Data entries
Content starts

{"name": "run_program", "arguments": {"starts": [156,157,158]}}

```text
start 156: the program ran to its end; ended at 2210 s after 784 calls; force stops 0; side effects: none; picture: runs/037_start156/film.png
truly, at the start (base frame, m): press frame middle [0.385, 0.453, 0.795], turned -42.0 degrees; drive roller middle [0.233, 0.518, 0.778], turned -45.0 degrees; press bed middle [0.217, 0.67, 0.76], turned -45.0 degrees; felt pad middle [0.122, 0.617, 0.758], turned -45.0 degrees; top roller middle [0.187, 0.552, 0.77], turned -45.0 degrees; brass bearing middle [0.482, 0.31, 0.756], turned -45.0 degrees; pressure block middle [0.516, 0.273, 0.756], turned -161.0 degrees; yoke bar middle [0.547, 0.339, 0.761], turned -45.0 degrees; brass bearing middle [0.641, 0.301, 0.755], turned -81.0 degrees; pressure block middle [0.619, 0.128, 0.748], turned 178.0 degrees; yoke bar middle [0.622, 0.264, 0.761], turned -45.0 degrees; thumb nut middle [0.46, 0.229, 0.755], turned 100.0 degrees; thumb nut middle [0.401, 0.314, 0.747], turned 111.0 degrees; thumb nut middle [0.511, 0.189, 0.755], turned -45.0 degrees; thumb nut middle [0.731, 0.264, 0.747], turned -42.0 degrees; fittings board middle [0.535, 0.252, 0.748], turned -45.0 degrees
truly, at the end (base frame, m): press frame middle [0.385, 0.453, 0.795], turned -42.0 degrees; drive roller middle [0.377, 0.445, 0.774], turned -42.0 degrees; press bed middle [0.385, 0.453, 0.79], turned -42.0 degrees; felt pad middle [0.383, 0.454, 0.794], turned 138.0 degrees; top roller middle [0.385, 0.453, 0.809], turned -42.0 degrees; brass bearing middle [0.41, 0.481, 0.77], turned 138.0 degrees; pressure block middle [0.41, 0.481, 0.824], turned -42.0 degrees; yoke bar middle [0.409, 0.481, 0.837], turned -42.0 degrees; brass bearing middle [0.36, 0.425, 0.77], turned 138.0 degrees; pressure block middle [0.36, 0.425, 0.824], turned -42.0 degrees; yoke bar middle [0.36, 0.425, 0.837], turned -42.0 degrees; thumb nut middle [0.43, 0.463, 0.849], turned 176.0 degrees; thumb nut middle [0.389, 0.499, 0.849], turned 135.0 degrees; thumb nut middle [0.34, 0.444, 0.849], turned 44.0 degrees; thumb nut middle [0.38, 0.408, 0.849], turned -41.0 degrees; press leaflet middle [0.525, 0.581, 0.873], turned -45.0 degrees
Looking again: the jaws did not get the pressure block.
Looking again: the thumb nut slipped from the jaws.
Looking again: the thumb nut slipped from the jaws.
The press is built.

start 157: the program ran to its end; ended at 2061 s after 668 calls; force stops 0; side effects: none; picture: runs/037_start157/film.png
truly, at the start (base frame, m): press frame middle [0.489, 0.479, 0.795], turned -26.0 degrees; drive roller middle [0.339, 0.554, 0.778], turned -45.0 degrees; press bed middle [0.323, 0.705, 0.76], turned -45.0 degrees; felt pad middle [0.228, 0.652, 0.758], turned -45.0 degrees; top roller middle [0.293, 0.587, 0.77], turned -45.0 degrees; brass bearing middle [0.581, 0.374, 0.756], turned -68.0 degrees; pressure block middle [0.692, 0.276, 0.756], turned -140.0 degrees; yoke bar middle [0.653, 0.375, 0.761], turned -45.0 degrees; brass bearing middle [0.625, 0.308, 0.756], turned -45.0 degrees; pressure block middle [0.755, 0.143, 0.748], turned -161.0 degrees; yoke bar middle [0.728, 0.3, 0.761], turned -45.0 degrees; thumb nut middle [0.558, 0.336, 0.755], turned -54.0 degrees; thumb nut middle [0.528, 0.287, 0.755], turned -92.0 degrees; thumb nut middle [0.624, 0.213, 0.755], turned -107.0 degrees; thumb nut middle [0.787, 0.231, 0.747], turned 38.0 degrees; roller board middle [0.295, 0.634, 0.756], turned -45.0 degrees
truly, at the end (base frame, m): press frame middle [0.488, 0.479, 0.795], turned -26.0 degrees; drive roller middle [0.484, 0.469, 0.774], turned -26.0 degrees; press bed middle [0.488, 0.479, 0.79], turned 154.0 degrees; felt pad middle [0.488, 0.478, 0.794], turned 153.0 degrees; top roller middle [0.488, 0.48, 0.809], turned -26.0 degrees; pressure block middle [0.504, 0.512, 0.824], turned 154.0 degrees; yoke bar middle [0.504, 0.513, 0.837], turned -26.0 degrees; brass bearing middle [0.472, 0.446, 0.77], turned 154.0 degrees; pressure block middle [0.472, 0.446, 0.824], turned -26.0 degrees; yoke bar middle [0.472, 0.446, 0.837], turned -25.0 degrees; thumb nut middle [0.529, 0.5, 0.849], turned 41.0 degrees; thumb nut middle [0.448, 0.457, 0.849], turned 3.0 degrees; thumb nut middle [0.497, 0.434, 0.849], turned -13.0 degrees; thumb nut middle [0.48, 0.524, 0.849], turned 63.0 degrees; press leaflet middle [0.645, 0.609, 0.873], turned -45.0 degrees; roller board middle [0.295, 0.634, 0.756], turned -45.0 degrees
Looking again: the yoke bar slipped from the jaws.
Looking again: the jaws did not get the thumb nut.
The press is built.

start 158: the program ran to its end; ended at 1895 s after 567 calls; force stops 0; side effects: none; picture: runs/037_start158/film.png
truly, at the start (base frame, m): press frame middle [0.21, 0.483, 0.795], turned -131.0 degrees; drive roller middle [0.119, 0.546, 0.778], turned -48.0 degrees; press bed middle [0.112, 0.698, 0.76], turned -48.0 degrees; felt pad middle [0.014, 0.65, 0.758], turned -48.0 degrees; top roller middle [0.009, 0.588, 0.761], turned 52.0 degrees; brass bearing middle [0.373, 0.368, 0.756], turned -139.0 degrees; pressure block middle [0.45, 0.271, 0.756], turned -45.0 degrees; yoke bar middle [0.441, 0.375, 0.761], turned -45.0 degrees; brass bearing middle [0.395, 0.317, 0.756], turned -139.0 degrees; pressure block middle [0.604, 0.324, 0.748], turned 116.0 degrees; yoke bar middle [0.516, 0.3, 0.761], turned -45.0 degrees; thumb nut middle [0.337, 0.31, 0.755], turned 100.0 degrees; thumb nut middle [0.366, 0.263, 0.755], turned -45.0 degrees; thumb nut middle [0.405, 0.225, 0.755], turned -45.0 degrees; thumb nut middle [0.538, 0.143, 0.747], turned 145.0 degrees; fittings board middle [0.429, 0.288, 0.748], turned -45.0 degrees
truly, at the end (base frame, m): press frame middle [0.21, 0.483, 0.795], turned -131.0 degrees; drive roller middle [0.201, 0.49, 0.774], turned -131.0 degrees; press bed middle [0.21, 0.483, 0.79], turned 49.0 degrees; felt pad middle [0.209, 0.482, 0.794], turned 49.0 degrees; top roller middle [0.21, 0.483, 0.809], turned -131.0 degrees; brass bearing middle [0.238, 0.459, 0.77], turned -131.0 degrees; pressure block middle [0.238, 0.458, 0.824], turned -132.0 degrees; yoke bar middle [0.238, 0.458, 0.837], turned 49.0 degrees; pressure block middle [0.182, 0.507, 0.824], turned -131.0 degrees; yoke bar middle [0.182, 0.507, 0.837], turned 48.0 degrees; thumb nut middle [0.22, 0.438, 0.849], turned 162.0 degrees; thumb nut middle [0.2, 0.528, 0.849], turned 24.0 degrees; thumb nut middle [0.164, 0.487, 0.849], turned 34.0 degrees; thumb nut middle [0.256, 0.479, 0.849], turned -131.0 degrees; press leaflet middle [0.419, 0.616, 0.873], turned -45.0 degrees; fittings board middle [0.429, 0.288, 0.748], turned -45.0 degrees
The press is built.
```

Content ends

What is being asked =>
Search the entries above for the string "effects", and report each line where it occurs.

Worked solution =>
start 156: the program ran to its end; ended at 2210 s after 784 calls; force stops 0; side effects: none; picture: runs/037_start156/film.png
start 157: the program ran to its end; ended at 2061 s after 668 calls; force stops 0; side effects: none; picture: runs/037_start157/film.png
start 158: the program ran to its end; ended at 1895 s after 567 calls; force stops 0; side effects: none; picture: runs/037_start158/film.png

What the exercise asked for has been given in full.